La Loi sur la prévoyance professionnelle (LPP) a introduit  un système par capitalisation qui entraîne une accumulation massive de capital. Dans l’idéal,  ce capital devrait être réinvesti  d’une manière ou d’une autre dans l’économie réelle. Mais cette masse énorme ne peut absolument pas être absorbée par  l’économie réelle. Pour la Suisse seule, l’épargne générée par le deuxième pilier dépasse  les 700 milliards de francs.  À titre de comparaison : le PIB 2011 de la Suisse était de 590 milliards de francs.
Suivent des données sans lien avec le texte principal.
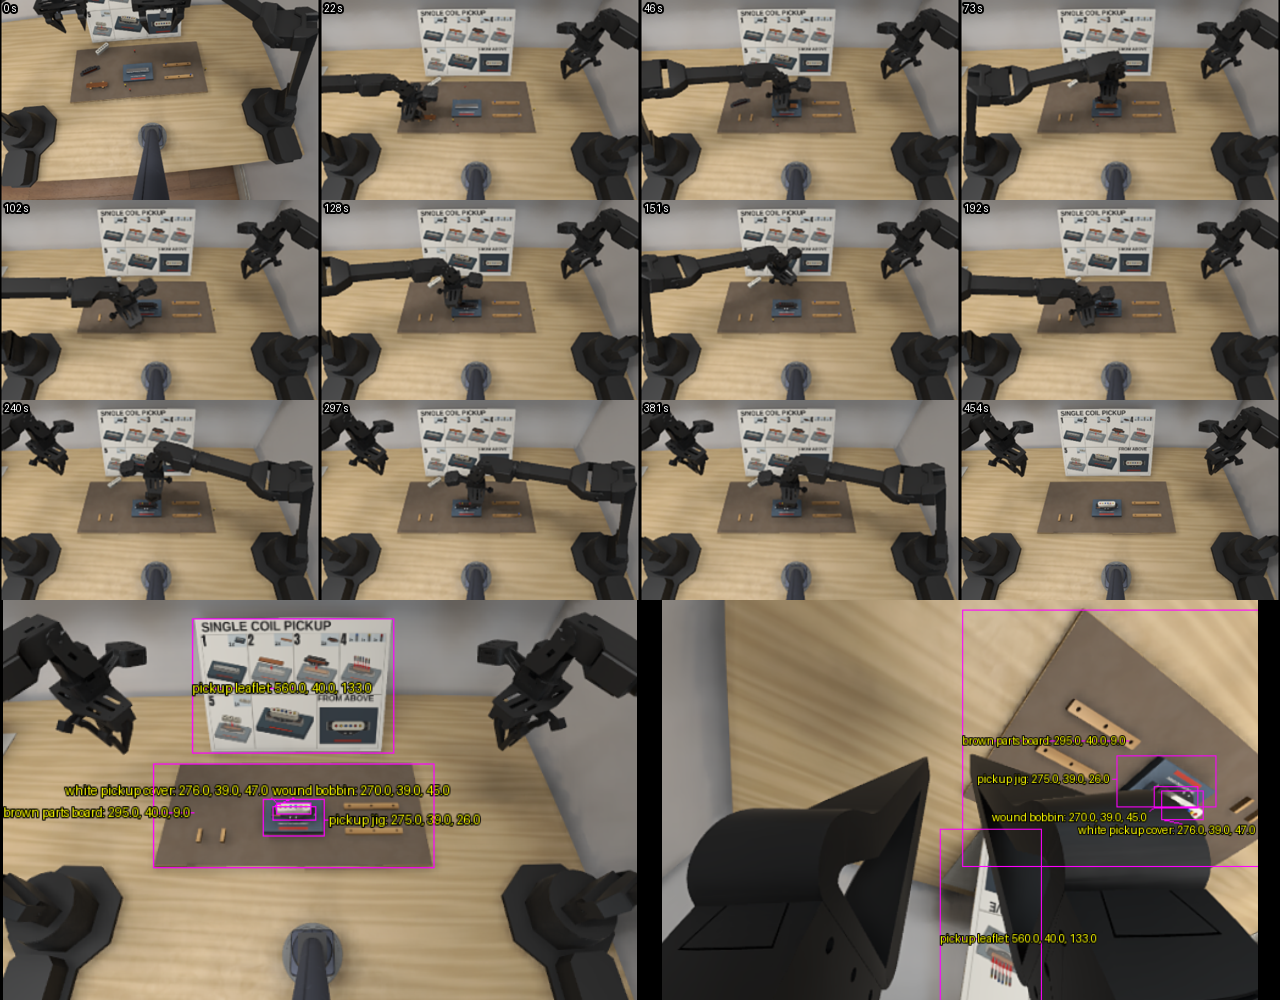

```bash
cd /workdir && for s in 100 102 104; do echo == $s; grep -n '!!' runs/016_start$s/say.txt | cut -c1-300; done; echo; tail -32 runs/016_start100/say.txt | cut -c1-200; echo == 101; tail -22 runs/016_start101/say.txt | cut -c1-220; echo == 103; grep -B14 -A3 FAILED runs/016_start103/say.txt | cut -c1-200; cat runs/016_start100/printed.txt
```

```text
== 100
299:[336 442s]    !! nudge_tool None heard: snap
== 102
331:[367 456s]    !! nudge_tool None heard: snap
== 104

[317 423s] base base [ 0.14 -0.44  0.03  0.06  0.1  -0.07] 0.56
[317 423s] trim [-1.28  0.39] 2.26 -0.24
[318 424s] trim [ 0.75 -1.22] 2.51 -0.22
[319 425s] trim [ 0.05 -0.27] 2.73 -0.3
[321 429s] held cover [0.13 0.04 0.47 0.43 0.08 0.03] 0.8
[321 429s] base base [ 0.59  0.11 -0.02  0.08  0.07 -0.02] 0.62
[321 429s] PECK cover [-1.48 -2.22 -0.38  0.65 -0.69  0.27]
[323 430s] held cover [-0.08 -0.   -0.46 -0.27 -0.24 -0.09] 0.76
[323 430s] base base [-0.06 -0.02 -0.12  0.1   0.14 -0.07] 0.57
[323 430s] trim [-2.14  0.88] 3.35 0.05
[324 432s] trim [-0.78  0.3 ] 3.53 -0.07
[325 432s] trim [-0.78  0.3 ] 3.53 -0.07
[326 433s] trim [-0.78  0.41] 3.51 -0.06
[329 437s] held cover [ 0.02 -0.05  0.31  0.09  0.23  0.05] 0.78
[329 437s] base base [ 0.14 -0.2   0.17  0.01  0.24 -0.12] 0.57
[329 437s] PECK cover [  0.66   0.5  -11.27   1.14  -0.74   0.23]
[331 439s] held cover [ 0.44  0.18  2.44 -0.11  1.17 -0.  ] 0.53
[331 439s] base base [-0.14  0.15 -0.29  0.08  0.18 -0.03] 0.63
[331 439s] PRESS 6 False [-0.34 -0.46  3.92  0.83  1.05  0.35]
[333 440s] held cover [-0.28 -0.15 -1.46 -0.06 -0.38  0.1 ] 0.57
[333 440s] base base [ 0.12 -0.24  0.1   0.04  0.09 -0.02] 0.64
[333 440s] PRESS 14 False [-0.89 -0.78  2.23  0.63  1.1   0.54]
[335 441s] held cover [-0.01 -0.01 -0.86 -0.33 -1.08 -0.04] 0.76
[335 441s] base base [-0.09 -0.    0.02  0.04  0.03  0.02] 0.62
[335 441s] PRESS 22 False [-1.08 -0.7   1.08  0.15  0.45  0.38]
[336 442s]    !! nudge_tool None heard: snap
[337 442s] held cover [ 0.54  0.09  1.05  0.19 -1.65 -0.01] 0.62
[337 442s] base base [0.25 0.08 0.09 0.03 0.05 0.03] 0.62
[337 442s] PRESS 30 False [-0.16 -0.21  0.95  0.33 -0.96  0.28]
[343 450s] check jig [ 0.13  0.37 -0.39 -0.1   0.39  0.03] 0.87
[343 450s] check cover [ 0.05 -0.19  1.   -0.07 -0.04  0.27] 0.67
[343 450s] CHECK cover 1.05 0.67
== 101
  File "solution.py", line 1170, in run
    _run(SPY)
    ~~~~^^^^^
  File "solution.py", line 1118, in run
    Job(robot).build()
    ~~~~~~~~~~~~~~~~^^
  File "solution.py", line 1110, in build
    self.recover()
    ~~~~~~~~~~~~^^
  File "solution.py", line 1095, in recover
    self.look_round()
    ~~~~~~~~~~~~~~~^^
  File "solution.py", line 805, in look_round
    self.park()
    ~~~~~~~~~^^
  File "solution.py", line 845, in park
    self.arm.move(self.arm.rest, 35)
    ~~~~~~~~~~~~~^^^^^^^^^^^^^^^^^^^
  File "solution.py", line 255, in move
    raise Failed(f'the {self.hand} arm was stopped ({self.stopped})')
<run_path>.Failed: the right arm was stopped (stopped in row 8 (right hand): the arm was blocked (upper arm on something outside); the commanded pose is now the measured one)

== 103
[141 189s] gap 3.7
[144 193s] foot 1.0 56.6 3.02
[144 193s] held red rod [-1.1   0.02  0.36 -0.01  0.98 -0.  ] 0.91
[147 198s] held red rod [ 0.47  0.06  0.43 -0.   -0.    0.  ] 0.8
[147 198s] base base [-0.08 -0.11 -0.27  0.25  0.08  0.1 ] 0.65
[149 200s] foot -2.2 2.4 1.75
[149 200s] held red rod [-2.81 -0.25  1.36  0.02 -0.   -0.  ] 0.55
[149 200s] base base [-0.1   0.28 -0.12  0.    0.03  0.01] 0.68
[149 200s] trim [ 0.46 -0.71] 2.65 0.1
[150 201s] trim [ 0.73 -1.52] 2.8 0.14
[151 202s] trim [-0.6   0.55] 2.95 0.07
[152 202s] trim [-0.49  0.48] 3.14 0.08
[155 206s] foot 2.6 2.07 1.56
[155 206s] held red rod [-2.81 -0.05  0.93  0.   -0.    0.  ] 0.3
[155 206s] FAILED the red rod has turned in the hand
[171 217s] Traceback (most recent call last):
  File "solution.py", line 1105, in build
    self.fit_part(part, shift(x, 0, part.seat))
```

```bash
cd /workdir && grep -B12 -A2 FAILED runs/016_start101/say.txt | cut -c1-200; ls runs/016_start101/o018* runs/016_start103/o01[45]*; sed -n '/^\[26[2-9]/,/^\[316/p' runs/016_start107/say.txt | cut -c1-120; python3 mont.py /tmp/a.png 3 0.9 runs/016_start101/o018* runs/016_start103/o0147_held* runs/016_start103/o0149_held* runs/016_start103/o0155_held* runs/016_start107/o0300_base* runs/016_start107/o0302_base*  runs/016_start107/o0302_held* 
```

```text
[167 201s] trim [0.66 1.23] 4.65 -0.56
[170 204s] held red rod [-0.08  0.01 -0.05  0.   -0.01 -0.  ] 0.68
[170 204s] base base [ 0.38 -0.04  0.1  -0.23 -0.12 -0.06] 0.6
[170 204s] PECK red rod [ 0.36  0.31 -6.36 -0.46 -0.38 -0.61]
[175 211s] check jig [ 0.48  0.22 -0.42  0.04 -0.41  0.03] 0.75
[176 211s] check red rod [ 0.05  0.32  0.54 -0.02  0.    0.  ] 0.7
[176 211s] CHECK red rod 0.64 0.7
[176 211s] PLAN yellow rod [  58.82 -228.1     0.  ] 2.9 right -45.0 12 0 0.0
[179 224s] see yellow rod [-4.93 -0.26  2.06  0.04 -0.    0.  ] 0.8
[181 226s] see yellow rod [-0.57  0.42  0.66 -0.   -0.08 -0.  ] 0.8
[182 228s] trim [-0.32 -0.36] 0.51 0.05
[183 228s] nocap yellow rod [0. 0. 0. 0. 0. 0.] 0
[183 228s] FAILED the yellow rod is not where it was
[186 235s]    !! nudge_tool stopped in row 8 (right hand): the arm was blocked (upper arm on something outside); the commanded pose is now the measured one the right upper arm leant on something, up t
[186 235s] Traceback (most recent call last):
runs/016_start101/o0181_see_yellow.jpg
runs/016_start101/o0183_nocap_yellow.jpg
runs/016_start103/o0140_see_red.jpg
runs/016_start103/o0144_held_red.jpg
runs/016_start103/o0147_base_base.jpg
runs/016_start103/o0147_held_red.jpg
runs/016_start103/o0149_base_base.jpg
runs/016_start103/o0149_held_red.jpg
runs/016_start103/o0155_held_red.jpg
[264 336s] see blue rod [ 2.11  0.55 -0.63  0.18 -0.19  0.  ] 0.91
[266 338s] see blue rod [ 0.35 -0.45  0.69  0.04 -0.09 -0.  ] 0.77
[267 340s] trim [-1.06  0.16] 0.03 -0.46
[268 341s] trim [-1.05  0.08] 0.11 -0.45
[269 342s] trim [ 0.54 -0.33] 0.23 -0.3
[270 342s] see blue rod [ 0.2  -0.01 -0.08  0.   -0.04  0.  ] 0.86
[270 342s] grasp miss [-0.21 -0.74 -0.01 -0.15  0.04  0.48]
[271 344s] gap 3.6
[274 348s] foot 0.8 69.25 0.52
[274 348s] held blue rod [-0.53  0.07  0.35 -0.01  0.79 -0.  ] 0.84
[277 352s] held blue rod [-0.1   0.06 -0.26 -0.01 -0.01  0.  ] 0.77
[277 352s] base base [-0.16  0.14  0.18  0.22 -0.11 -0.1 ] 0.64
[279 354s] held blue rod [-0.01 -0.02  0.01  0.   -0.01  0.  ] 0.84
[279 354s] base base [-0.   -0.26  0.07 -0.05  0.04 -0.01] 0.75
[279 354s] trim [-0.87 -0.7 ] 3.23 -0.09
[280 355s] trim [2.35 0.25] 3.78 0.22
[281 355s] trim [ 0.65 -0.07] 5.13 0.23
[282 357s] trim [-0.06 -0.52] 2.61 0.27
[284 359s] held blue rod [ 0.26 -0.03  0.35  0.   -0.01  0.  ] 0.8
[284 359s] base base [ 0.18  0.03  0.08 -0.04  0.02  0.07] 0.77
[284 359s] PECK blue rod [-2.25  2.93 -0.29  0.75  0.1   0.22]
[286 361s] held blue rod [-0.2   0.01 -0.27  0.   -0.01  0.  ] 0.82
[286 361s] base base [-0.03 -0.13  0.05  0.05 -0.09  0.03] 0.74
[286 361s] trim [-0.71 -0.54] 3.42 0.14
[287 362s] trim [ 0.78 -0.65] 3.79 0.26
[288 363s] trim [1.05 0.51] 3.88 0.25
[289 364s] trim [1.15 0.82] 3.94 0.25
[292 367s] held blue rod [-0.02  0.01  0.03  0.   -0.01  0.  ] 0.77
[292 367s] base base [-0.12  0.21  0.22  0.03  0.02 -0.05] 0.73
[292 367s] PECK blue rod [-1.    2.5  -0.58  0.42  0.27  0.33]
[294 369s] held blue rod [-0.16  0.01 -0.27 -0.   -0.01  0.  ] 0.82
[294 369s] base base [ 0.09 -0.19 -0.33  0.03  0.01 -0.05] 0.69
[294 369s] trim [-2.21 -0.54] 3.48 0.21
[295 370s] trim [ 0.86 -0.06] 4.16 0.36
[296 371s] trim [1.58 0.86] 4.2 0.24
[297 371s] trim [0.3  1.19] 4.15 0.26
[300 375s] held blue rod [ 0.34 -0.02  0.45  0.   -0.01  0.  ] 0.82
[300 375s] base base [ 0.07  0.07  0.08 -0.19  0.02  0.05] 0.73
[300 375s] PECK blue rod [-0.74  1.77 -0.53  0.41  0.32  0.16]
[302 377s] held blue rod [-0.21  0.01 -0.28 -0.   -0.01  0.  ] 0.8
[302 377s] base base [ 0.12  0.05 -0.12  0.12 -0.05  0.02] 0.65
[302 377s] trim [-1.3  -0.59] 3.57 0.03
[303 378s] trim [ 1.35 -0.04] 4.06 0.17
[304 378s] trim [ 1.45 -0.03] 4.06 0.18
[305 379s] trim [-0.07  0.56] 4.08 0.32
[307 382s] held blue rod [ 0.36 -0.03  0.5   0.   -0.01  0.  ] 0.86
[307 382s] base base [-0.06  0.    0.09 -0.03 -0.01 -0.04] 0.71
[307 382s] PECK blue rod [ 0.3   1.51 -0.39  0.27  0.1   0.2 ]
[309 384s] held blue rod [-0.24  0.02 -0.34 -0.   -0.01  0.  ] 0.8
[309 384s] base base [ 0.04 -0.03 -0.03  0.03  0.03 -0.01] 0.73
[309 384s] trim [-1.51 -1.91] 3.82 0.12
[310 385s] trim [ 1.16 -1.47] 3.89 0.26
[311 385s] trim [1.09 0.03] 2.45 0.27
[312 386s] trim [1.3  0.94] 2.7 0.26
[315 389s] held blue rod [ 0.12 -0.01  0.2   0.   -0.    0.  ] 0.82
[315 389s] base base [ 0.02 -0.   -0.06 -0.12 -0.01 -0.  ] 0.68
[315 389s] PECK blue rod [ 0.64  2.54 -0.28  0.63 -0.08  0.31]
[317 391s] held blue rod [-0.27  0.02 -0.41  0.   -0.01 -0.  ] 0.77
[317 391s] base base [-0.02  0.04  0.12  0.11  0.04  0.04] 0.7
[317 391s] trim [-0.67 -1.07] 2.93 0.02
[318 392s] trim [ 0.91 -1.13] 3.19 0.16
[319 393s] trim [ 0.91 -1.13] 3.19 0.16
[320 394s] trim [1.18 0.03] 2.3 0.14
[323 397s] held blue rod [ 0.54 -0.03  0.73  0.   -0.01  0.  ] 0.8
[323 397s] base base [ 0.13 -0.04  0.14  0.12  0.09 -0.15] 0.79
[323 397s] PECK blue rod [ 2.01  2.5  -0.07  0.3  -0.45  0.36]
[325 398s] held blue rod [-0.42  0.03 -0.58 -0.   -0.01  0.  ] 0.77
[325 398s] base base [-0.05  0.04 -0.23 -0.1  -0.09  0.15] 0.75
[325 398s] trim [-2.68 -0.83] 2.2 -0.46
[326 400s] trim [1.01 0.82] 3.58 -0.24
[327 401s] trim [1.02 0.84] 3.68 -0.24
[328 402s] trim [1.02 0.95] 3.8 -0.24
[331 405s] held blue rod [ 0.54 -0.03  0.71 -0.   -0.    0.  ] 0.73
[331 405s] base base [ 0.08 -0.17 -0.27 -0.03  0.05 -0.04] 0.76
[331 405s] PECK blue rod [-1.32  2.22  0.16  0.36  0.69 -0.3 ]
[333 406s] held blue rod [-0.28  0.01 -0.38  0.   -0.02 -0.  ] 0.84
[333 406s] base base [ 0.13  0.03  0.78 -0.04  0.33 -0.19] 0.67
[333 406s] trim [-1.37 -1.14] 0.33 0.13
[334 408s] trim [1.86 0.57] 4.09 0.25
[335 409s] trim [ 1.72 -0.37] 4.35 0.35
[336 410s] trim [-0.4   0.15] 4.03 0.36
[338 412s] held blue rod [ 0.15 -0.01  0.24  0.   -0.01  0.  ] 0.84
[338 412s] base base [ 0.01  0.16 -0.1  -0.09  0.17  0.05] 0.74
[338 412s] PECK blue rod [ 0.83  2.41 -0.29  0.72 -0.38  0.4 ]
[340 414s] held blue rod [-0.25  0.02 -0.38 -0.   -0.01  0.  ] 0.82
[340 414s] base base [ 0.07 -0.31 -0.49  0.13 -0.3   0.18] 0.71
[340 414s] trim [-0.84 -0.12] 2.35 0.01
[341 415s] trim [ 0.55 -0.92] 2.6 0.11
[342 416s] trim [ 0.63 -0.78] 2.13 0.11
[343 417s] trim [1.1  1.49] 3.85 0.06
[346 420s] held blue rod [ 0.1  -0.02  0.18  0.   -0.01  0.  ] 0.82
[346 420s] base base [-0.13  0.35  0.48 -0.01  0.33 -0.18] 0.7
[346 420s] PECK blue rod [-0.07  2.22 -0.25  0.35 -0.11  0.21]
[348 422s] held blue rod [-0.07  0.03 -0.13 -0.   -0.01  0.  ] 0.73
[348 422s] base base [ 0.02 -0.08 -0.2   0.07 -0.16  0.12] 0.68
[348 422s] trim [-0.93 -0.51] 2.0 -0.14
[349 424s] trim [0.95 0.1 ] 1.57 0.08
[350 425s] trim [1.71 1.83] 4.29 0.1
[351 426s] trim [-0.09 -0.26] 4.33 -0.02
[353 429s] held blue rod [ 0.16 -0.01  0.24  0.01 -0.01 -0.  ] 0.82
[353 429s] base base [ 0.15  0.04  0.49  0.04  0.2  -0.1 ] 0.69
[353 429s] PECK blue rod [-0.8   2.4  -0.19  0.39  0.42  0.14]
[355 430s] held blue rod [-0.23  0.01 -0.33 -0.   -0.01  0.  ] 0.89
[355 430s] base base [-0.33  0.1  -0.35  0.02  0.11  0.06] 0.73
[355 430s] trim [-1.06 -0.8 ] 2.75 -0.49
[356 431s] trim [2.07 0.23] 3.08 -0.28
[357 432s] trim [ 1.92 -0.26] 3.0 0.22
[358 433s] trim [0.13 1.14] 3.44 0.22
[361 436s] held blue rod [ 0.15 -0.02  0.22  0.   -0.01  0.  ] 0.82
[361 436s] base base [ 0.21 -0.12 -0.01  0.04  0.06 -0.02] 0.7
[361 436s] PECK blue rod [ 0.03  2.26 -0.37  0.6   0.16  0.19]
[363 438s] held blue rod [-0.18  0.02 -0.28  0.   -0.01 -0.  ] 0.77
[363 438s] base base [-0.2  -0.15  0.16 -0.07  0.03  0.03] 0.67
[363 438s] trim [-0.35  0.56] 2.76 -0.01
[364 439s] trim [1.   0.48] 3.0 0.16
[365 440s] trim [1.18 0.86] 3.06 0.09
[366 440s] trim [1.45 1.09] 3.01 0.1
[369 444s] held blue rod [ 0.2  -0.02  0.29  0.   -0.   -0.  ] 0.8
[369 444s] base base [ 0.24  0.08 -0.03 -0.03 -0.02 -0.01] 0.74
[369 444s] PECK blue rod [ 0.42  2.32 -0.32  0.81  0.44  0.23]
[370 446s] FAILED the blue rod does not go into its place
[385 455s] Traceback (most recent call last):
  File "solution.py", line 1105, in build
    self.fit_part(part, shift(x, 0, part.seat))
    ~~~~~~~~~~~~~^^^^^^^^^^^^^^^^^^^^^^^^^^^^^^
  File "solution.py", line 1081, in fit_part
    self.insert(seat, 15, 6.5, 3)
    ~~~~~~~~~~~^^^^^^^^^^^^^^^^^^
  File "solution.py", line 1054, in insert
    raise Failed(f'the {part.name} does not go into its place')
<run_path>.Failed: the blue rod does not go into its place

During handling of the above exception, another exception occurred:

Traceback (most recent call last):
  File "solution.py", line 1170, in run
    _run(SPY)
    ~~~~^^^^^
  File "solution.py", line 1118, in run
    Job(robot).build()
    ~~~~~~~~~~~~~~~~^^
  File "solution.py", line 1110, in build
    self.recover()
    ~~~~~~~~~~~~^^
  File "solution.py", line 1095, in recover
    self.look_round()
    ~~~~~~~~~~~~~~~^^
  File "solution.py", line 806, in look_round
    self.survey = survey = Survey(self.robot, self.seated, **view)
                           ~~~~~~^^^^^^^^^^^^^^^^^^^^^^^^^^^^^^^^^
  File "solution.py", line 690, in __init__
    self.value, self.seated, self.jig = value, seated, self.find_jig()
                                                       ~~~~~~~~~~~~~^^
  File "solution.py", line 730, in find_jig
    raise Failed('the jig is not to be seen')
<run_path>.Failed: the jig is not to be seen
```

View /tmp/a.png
Grande probabilité de formation de bulle

Pour de nouveaux investissements, l’économie a besoin de crédits, qu’elle rembourse par l’activité économique. Lorsque du capital d’épargne n’est pas maintenu en circulation dans l’économie réelle par le biais de crédits, des valeurs réelles et des produits financiers de toutes sortes doivent se substituer à ces dépôts. Cela conduit inévitablement aux bulles financières de toutes sortes que nous connaissons.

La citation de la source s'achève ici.